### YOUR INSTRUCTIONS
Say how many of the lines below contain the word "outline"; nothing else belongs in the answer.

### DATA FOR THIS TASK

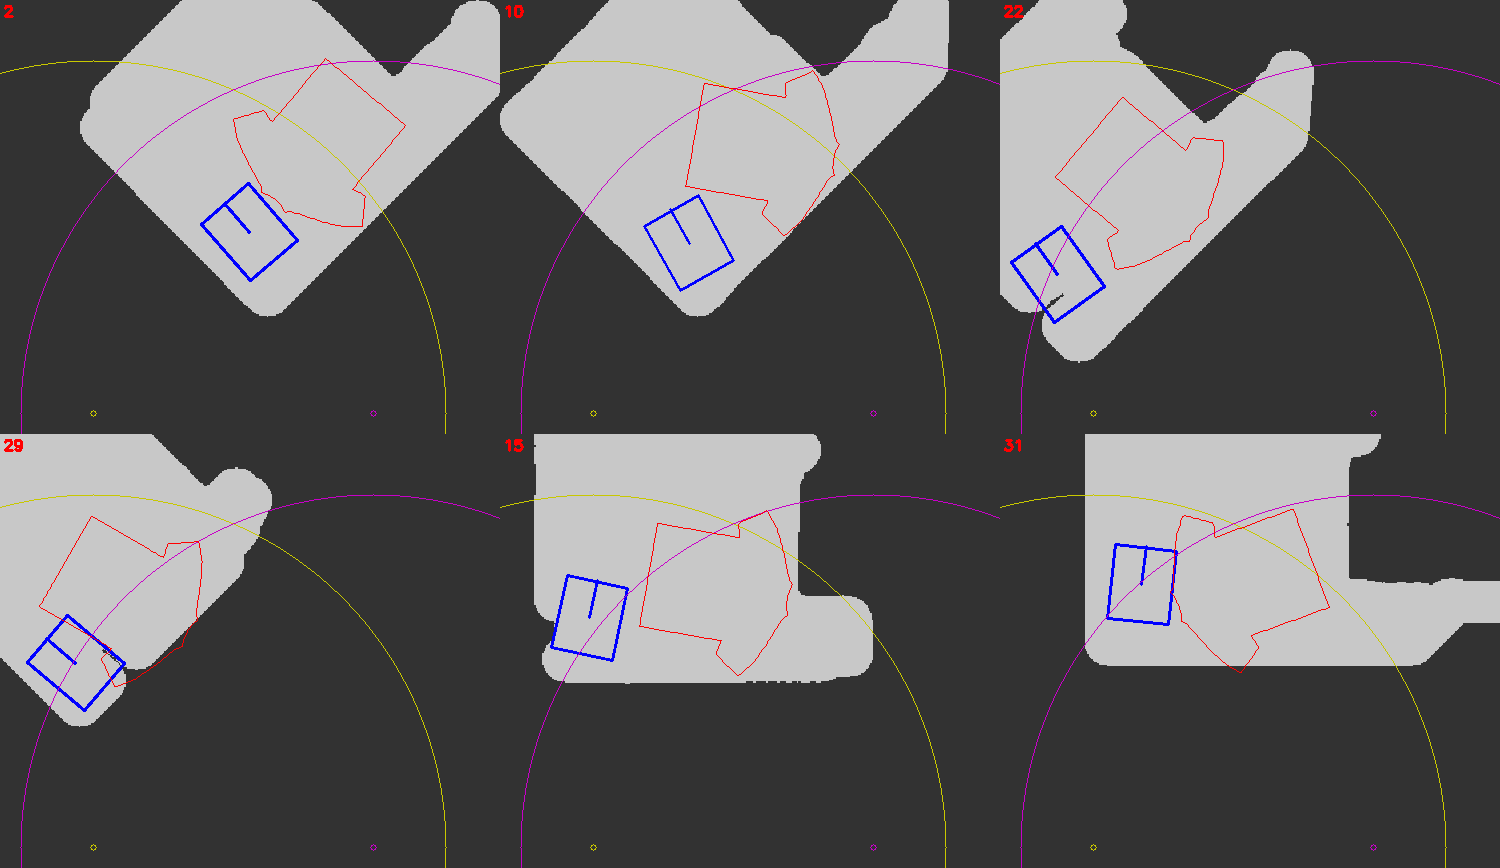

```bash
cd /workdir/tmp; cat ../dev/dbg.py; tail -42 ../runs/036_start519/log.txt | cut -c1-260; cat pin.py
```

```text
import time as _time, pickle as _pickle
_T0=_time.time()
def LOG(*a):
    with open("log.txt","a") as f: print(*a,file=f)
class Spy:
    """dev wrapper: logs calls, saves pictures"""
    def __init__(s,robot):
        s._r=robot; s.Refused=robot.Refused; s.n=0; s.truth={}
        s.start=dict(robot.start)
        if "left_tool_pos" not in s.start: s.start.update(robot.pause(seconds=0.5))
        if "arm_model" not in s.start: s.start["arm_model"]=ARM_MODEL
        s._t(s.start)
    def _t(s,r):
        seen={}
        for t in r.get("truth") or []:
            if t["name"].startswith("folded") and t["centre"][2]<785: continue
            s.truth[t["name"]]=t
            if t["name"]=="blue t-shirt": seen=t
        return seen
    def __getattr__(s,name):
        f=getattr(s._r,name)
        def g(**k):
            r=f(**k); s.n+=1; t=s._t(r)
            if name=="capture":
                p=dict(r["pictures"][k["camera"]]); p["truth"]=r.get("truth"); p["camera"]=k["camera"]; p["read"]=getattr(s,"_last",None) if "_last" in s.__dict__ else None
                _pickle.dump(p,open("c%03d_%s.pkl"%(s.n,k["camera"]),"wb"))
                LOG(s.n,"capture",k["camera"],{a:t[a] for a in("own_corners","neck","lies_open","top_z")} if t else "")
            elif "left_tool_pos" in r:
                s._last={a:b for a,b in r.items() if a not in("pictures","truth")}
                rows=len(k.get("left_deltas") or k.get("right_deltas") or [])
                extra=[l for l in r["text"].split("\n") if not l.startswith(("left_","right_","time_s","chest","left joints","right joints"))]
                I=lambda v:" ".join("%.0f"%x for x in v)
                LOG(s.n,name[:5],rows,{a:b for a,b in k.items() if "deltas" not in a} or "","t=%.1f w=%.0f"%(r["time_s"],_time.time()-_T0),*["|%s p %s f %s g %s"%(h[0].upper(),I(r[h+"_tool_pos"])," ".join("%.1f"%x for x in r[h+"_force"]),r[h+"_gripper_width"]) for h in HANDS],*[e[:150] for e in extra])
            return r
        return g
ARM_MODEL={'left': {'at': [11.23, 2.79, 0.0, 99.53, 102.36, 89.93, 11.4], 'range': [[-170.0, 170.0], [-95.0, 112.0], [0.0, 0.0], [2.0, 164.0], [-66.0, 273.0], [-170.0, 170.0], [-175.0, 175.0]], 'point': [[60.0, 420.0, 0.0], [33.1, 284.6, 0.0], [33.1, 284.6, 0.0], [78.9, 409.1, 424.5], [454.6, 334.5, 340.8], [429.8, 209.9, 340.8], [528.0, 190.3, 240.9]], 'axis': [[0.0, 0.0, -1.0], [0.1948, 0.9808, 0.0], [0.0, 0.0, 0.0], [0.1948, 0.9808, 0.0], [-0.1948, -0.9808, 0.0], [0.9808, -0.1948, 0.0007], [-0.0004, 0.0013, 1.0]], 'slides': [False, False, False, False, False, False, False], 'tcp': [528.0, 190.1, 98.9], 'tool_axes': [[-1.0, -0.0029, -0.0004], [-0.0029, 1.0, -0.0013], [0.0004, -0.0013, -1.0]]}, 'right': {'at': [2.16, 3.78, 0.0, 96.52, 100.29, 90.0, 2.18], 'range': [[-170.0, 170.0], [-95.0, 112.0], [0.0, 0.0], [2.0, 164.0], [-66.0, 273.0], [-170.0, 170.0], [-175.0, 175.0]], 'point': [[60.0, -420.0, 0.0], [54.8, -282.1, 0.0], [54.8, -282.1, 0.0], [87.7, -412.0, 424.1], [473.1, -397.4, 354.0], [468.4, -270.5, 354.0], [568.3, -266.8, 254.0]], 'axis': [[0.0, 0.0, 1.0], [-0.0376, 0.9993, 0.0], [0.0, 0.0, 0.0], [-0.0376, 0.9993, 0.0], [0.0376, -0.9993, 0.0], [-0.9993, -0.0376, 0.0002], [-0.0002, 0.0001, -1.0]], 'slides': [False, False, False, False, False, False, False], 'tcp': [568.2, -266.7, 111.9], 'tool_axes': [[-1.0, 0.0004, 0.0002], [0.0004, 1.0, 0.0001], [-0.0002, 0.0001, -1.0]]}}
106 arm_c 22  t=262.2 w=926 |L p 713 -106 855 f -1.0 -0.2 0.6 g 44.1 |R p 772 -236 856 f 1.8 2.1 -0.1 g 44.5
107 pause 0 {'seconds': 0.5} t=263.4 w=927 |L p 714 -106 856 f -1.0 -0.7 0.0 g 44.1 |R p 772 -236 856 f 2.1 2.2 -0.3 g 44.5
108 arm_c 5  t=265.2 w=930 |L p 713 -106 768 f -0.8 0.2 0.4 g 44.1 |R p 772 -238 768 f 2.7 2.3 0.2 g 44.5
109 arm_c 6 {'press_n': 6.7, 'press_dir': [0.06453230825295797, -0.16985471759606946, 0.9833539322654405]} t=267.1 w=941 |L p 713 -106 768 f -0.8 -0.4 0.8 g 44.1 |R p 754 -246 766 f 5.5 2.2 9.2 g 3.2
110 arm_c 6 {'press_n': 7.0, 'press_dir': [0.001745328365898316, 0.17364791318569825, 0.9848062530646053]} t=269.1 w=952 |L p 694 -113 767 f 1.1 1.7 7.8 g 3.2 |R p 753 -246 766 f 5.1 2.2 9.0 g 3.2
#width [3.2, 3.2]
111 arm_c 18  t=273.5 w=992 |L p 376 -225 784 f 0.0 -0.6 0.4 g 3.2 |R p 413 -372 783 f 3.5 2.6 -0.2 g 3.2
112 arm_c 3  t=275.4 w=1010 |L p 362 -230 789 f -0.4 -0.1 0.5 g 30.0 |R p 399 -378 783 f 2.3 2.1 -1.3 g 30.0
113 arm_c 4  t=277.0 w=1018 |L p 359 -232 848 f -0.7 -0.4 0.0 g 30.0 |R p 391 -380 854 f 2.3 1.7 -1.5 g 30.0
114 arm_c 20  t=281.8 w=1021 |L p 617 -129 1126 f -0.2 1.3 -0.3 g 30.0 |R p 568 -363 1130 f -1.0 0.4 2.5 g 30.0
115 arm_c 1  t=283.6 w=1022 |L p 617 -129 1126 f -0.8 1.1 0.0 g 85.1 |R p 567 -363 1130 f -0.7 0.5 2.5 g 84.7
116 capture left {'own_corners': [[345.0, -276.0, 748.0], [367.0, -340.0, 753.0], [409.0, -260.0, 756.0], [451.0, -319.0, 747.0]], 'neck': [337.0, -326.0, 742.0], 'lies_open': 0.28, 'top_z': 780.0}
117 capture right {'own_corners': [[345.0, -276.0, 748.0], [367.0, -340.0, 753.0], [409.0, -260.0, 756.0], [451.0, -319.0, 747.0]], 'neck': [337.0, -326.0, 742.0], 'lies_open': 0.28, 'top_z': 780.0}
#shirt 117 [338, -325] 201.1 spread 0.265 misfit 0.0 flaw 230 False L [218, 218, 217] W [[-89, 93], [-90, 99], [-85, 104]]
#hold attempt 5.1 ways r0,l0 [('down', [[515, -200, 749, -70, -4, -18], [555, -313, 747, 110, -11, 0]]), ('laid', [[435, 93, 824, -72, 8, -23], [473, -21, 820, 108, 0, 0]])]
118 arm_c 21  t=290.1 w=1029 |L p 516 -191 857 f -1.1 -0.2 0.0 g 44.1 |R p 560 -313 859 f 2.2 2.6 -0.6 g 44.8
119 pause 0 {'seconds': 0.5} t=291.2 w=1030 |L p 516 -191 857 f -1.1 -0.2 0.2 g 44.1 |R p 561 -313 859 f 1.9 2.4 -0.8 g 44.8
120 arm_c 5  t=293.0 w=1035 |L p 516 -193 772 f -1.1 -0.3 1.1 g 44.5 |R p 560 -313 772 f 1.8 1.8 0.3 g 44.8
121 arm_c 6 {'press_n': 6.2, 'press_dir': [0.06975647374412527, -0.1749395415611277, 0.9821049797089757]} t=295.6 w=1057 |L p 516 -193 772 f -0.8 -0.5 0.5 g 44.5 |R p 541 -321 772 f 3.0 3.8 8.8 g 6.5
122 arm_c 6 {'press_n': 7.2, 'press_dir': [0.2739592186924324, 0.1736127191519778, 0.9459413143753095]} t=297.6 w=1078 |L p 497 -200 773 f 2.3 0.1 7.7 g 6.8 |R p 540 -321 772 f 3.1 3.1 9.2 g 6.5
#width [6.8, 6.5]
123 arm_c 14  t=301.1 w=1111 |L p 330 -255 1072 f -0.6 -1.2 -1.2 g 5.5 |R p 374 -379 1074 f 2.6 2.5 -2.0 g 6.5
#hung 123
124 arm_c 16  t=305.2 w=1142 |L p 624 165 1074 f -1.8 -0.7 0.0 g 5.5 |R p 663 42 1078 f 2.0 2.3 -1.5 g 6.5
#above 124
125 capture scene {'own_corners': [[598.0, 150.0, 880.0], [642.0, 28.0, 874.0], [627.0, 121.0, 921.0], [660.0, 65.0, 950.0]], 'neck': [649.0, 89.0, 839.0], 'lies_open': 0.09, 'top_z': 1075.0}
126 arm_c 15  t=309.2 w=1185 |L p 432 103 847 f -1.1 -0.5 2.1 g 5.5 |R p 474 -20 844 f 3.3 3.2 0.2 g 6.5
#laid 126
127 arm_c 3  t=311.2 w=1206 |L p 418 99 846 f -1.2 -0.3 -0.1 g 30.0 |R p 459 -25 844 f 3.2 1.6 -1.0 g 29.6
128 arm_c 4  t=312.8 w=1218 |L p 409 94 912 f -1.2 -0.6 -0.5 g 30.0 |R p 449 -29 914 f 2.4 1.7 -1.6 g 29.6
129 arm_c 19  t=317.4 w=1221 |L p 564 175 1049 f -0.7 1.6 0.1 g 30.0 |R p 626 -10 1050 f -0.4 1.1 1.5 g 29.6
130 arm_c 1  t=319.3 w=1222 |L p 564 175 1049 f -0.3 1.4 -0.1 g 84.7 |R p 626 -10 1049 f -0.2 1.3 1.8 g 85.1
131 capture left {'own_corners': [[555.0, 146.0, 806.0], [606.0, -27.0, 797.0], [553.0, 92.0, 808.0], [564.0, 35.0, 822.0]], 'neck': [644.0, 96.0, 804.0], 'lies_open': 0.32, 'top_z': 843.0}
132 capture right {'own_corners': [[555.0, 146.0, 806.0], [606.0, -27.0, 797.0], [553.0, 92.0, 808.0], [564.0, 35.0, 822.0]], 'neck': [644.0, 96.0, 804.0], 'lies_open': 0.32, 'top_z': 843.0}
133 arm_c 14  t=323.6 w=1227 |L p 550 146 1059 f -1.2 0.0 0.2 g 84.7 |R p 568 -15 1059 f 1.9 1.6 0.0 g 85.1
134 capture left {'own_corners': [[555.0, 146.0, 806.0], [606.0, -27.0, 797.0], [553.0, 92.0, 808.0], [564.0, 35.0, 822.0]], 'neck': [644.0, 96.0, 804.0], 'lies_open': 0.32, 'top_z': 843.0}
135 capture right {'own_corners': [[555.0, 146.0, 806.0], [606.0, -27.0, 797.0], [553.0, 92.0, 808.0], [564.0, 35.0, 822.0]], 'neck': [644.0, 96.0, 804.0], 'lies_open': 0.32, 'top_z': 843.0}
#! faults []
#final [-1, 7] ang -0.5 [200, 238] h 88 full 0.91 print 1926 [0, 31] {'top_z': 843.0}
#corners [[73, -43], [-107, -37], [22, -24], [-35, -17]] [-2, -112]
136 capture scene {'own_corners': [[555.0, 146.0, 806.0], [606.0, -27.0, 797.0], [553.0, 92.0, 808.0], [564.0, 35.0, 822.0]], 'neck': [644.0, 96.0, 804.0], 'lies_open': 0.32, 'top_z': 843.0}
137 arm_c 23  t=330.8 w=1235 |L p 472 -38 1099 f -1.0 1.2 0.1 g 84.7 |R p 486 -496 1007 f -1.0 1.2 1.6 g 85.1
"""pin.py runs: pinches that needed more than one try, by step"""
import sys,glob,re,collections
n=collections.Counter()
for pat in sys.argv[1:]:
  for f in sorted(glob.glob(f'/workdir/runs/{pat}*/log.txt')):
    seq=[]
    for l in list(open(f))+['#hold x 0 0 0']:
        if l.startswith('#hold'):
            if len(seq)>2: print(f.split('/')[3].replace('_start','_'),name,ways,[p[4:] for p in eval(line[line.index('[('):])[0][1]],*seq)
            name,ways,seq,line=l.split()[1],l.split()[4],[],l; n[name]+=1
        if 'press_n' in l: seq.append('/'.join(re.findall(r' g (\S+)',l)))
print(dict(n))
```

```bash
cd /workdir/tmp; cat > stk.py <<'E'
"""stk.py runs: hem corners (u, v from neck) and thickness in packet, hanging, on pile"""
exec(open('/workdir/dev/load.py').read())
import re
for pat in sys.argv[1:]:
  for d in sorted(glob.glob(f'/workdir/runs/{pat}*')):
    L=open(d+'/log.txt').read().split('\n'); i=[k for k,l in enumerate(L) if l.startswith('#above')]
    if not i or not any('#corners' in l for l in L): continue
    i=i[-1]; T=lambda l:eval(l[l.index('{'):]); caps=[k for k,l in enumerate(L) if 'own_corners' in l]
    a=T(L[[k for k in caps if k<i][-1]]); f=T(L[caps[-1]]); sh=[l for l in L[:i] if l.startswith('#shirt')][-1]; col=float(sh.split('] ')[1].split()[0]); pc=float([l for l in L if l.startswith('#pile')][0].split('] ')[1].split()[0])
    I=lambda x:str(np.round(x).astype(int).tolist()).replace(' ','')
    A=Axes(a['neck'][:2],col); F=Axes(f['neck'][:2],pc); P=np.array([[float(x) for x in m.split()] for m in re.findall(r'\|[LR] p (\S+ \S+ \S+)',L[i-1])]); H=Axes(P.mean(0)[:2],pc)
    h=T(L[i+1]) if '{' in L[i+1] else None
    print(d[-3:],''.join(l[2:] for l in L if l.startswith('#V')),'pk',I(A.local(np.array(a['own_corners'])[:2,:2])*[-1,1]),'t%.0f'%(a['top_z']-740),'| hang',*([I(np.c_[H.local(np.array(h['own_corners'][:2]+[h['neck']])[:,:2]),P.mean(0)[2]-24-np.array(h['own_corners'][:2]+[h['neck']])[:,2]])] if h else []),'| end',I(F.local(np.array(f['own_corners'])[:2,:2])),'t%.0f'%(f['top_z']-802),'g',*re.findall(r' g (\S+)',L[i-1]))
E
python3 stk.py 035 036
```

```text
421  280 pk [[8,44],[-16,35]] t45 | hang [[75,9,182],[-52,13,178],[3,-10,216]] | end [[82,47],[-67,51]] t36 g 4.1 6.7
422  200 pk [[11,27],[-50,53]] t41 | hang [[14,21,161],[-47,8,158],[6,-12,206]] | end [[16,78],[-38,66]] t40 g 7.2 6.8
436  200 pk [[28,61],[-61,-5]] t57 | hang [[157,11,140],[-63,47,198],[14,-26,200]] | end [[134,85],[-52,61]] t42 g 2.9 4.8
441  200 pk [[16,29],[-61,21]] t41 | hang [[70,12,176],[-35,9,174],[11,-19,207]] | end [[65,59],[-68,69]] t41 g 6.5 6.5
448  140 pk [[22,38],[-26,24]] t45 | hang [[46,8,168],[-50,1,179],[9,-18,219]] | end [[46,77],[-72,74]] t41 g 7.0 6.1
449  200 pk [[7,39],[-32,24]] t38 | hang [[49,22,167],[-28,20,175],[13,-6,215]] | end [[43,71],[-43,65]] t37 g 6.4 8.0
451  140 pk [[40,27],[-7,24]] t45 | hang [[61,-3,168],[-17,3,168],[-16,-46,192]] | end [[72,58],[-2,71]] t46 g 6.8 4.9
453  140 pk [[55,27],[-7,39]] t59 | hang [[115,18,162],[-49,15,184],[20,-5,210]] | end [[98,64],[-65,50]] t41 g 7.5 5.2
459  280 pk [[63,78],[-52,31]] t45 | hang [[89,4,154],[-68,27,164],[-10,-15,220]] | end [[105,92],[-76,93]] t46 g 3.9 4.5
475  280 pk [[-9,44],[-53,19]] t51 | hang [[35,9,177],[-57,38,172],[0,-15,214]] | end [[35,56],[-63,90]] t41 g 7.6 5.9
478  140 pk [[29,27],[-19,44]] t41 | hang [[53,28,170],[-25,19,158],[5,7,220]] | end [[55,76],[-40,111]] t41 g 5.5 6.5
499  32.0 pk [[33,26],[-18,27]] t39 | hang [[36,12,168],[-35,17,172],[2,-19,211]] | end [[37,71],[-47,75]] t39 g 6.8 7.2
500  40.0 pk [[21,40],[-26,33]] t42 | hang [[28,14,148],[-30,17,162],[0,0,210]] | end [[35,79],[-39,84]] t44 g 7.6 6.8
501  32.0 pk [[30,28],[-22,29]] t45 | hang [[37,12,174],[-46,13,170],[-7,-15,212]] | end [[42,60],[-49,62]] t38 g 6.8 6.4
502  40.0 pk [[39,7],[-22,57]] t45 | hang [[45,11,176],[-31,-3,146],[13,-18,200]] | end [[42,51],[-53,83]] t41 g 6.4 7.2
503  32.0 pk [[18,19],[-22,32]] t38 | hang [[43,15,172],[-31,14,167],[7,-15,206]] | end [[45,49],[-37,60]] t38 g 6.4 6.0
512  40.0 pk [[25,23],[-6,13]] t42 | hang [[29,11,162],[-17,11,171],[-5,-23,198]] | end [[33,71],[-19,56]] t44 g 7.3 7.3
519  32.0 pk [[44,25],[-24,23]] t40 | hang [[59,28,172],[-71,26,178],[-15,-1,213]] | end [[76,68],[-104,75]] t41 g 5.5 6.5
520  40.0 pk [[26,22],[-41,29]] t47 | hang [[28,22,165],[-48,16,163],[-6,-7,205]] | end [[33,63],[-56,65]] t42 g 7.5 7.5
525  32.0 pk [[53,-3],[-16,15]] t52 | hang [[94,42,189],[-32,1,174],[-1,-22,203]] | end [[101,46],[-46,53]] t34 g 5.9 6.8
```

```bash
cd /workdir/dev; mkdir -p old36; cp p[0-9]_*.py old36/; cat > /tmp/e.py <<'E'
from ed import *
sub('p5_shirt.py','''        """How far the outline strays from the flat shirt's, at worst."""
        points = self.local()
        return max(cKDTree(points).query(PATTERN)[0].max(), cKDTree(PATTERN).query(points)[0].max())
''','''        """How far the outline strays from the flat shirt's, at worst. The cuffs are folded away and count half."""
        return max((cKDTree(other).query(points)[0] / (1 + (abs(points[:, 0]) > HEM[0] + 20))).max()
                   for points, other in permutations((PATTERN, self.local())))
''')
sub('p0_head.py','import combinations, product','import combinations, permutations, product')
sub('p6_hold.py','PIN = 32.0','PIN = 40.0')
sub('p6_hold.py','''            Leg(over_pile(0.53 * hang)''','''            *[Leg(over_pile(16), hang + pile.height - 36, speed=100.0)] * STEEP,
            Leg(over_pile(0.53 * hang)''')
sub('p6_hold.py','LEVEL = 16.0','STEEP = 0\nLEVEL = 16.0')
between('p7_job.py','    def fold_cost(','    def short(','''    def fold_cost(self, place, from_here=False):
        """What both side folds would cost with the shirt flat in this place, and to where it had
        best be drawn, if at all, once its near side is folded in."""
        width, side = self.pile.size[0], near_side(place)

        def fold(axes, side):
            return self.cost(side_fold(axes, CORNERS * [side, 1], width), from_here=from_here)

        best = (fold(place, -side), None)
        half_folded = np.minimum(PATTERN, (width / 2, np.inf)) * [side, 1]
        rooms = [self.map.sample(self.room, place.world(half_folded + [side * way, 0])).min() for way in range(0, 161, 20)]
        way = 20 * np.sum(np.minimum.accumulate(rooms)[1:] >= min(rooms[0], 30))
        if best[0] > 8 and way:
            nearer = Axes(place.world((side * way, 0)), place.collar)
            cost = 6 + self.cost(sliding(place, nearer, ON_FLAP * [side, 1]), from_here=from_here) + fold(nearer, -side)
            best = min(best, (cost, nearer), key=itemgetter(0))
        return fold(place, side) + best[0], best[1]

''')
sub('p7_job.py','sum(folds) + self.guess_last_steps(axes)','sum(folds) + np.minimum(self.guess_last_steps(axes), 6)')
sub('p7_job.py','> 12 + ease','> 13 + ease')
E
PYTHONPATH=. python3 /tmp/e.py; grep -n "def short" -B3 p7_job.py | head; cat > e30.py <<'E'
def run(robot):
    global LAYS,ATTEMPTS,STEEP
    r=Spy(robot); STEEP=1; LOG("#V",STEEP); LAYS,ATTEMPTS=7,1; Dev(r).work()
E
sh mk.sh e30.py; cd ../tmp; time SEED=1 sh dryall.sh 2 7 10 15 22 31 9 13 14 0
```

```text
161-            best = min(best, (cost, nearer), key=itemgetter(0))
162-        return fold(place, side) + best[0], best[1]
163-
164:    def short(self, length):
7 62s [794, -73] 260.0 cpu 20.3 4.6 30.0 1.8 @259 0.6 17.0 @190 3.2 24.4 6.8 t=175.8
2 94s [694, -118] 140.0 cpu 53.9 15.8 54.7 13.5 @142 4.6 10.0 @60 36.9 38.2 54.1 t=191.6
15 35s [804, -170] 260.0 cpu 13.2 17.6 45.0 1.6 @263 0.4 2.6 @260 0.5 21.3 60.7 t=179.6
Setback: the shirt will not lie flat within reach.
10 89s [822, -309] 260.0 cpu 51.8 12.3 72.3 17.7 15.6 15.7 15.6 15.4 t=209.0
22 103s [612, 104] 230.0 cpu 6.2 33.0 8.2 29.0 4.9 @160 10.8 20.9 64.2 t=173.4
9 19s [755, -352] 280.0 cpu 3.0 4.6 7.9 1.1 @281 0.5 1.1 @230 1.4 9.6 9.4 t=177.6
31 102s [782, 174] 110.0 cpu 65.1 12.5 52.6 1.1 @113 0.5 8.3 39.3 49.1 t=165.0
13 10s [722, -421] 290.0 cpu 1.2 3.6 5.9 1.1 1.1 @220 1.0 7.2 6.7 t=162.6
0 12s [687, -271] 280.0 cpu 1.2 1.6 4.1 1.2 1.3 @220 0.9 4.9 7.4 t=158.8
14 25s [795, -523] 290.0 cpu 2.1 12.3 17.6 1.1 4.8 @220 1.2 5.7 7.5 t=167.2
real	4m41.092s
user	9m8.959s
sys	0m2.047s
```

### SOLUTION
2